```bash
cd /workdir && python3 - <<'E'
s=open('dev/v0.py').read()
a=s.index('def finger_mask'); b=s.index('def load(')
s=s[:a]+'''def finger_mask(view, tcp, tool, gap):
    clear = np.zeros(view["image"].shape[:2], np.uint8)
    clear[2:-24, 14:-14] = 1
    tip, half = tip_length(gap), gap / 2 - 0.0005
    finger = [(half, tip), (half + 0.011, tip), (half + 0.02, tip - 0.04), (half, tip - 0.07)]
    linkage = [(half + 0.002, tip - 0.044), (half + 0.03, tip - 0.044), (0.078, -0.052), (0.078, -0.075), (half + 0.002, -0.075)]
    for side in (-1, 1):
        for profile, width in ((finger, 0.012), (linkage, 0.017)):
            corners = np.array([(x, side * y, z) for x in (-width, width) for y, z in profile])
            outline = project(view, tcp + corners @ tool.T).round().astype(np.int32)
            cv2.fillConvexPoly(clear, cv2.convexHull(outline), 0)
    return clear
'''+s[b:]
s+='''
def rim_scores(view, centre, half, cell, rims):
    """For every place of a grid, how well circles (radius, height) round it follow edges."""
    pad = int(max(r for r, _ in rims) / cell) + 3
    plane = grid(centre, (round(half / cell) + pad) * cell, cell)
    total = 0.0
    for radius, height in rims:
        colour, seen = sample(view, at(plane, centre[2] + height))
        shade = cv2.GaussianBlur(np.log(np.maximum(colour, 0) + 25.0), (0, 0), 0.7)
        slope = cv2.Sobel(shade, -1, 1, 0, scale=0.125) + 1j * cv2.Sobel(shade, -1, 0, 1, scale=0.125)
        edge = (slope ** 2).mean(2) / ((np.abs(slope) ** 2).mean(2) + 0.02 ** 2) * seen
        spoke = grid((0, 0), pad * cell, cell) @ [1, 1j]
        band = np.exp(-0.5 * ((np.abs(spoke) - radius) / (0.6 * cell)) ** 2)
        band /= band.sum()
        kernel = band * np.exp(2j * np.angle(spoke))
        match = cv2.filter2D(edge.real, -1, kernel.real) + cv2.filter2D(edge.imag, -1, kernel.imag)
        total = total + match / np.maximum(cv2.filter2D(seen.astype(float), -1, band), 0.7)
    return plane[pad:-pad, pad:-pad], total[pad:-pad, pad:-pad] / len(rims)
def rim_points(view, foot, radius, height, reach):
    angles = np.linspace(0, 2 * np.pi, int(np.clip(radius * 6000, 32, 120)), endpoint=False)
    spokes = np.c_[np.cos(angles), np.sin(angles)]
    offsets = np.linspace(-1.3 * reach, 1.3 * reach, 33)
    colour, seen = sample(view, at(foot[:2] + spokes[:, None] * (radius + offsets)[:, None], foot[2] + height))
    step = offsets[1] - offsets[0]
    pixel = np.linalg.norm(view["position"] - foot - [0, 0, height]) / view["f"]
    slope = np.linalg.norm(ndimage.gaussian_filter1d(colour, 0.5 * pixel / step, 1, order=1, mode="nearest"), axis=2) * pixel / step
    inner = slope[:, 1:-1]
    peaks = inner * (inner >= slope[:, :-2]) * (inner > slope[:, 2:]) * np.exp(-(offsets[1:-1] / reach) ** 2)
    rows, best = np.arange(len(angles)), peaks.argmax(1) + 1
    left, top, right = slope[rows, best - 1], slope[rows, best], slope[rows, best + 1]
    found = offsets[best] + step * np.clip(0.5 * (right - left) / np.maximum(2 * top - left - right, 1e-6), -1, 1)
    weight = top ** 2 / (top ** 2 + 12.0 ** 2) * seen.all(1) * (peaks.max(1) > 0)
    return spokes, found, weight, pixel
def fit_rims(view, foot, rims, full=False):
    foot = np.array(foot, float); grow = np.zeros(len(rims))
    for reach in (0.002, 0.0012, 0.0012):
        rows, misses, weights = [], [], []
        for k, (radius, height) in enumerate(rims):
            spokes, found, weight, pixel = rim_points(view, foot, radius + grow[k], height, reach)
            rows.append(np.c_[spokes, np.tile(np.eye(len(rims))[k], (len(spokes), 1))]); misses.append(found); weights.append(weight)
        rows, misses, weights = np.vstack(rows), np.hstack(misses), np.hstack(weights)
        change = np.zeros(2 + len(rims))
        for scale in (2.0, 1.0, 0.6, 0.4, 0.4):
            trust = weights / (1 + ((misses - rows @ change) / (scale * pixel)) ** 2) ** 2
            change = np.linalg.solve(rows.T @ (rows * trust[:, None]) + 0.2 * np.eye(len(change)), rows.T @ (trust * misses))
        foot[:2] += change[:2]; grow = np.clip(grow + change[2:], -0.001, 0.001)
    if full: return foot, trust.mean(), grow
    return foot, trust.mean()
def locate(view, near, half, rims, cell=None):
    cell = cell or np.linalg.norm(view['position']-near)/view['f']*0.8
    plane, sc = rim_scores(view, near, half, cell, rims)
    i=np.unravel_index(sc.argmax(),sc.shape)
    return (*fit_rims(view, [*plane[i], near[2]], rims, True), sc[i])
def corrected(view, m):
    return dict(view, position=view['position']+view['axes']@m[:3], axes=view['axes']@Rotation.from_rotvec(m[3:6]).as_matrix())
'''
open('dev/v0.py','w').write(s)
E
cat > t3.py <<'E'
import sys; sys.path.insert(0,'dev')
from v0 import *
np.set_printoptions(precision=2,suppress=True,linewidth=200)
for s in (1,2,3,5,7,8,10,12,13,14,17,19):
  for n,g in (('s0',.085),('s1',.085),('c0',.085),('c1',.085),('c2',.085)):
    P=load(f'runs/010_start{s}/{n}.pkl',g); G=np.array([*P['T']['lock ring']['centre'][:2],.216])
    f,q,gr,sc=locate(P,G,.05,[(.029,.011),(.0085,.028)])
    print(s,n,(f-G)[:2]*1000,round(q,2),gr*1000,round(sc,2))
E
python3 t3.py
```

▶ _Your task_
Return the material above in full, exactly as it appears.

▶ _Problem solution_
```bash
cd /workdir && python3 - <<'E'
s=open('dev/v0.py').read()
a=s.index('def finger_mask'); b=s.index('def load(')
s=s[:a]+'''def finger_mask(view, tcp, tool, gap):
    clear = np.zeros(view["image"].shape[:2], np.uint8)
    clear[2:-24, 14:-14] = 1
    tip, half = tip_length(gap), gap / 2 - 0.0005
    finger = [(half, tip), (half + 0.011, tip), (half + 0.02, tip - 0.04), (half, tip - 0.07)]
    linkage = [(half + 0.002, tip - 0.044), (half + 0.03, tip - 0.044), (0.078, -0.052), (0.078, -0.075), (half + 0.002, -0.075)]
    for side in (-1, 1):
        for profile, width in ((finger, 0.012), (linkage, 0.017)):
            corners = np.array([(x, side * y, z) for x in (-width, width) for y, z in profile])
            outline = project(view, tcp + corners @ tool.T).round().astype(np.int32)
            cv2.fillConvexPoly(clear, cv2.convexHull(outline), 0)
    return clear
'''+s[b:]
s+='''
def rim_scores(view, centre, half, cell, rims):
    """For every place of a grid, how well circles (radius, height) round it follow edges."""
    pad = int(max(r for r, _ in rims) / cell) + 3
    plane = grid(centre, (round(half / cell) + pad) * cell, cell)
    total = 0.0
    for radius, height in rims:
        colour, seen = sample(view, at(plane, centre[2] + height))
        shade = cv2.GaussianBlur(np.log(np.maximum(colour, 0) + 25.0), (0, 0), 0.7)
        slope = cv2.Sobel(shade, -1, 1, 0, scale=0.125) + 1j * cv2.Sobel(shade, -1, 0, 1, scale=0.125)
        edge = (slope ** 2).mean(2) / ((np.abs(slope) ** 2).mean(2) + 0.02 ** 2) * seen
        spoke = grid((0, 0), pad * cell, cell) @ [1, 1j]
        band = np.exp(-0.5 * ((np.abs(spoke) - radius) / (0.6 * cell)) ** 2)
        band /= band.sum()
        kernel = band * np.exp(2j * np.angle(spoke))
        match = cv2.filter2D(edge.real, -1, kernel.real) + cv2.filter2D(edge.imag, -1, kernel.imag)
        total = total + match / np.maximum(cv2.filter2D(seen.astype(float), -1, band), 0.7)
    return plane[pad:-pad, pad:-pad], total[pad:-pad, pad:-pad] / len(rims)
def rim_points(view, foot, radius, height, reach):
    angles = np.linspace(0, 2 * np.pi, int(np.clip(radius * 6000, 32, 120)), endpoint=False)
    spokes = np.c_[np.cos(angles), np.sin(angles)]
    offsets = np.linspace(-1.3 * reach, 1.3 * reach, 33)
    colour, seen = sample(view, at(foot[:2] + spokes[:, None] * (radius + offsets)[:, None], foot[2] + height))
    step = offsets[1] - offsets[0]
    pixel = np.linalg.norm(view["position"] - foot - [0, 0, height]) / view["f"]
    slope = np.linalg.norm(ndimage.gaussian_filter1d(colour, 0.5 * pixel / step, 1, order=1, mode="nearest"), axis=2) * pixel / step
    inner = slope[:, 1:-1]
    peaks = inner * (inner >= slope[:, :-2]) * (inner > slope[:, 2:]) * np.exp(-(offsets[1:-1] / reach) ** 2)
    rows, best = np.arange(len(angles)), peaks.argmax(1) + 1
    left, top, right = slope[rows, best - 1], slope[rows, best], slope[rows, best + 1]
    found = offsets[best] + step * np.clip(0.5 * (right - left) / np.maximum(2 * top - left - right, 1e-6), -1, 1)
    weight = top ** 2 / (top ** 2 + 12.0 ** 2) * seen.all(1) * (peaks.max(1) > 0)
    return spokes, found, weight, pixel
def fit_rims(view, foot, rims, full=False):
    foot = np.array(foot, float); grow = np.zeros(len(rims))
    for reach in (0.002, 0.0012, 0.0012):
        rows, misses, weights = [], [], []
        for k, (radius, height) in enumerate(rims):
            spokes, found, weight, pixel = rim_points(view, foot, radius + grow[k], height, reach)
            rows.append(np.c_[spokes, np.tile(np.eye(len(rims))[k], (len(spokes), 1))]); misses.append(found); weights.append(weight)
        rows, misses, weights = np.vstack(rows), np.hstack(misses), np.hstack(weights)
        change = np.zeros(2 + len(rims))
        for scale in (2.0, 1.0, 0.6, 0.4, 0.4):
            trust = weights / (1 + ((misses - rows @ change) / (scale * pixel)) ** 2) ** 2
            change = np.linalg.solve(rows.T @ (rows * trust[:, None]) + 0.2 * np.eye(len(change)), rows.T @ (trust * misses))
        foot[:2] += change[:2]; grow = np.clip(grow + change[2:], -0.001, 0.001)
    if full: return foot, trust.mean(), grow
    return foot, trust.mean()
def locate(view, near, half, rims, cell=None):
    cell = cell or np.linalg.norm(view['position']-near)/view['f']*0.8
    plane, sc = rim_scores(view, near, half, cell, rims)
    i=np.unravel_index(sc.argmax(),sc.shape)
    return (*fit_rims(view, [*plane[i], near[2]], rims, True), sc[i])
def corrected(view, m):
    return dict(view, position=view['position']+view['axes']@m[:3], axes=view['axes']@Rotation.from_rotvec(m[3:6]).as_matrix())
'''
open('dev/v0.py','w').write(s)
E
cat > t3.py <<'E'
import sys; sys.path.insert(0,'dev')
from v0 import *
np.set_printoptions(precision=2,suppress=True,linewidth=200)
for s in (1,2,3,5,7,8,10,12,13,14,17,19):
  for n,g in (('s0',.085),('s1',.085),('c0',.085),('c1',.085),('c2',.085)):
    P=load(f'runs/010_start{s}/{n}.pkl',g); G=np.array([*P['T']['lock ring']['centre'][:2],.216])
    f,q,gr,sc=locate(P,G,.05,[(.029,.011),(.0085,.028)])
    print(s,n,(f-G)[:2]*1000,round(q,2),gr*1000,round(sc,2))
E
python3 t3.py
```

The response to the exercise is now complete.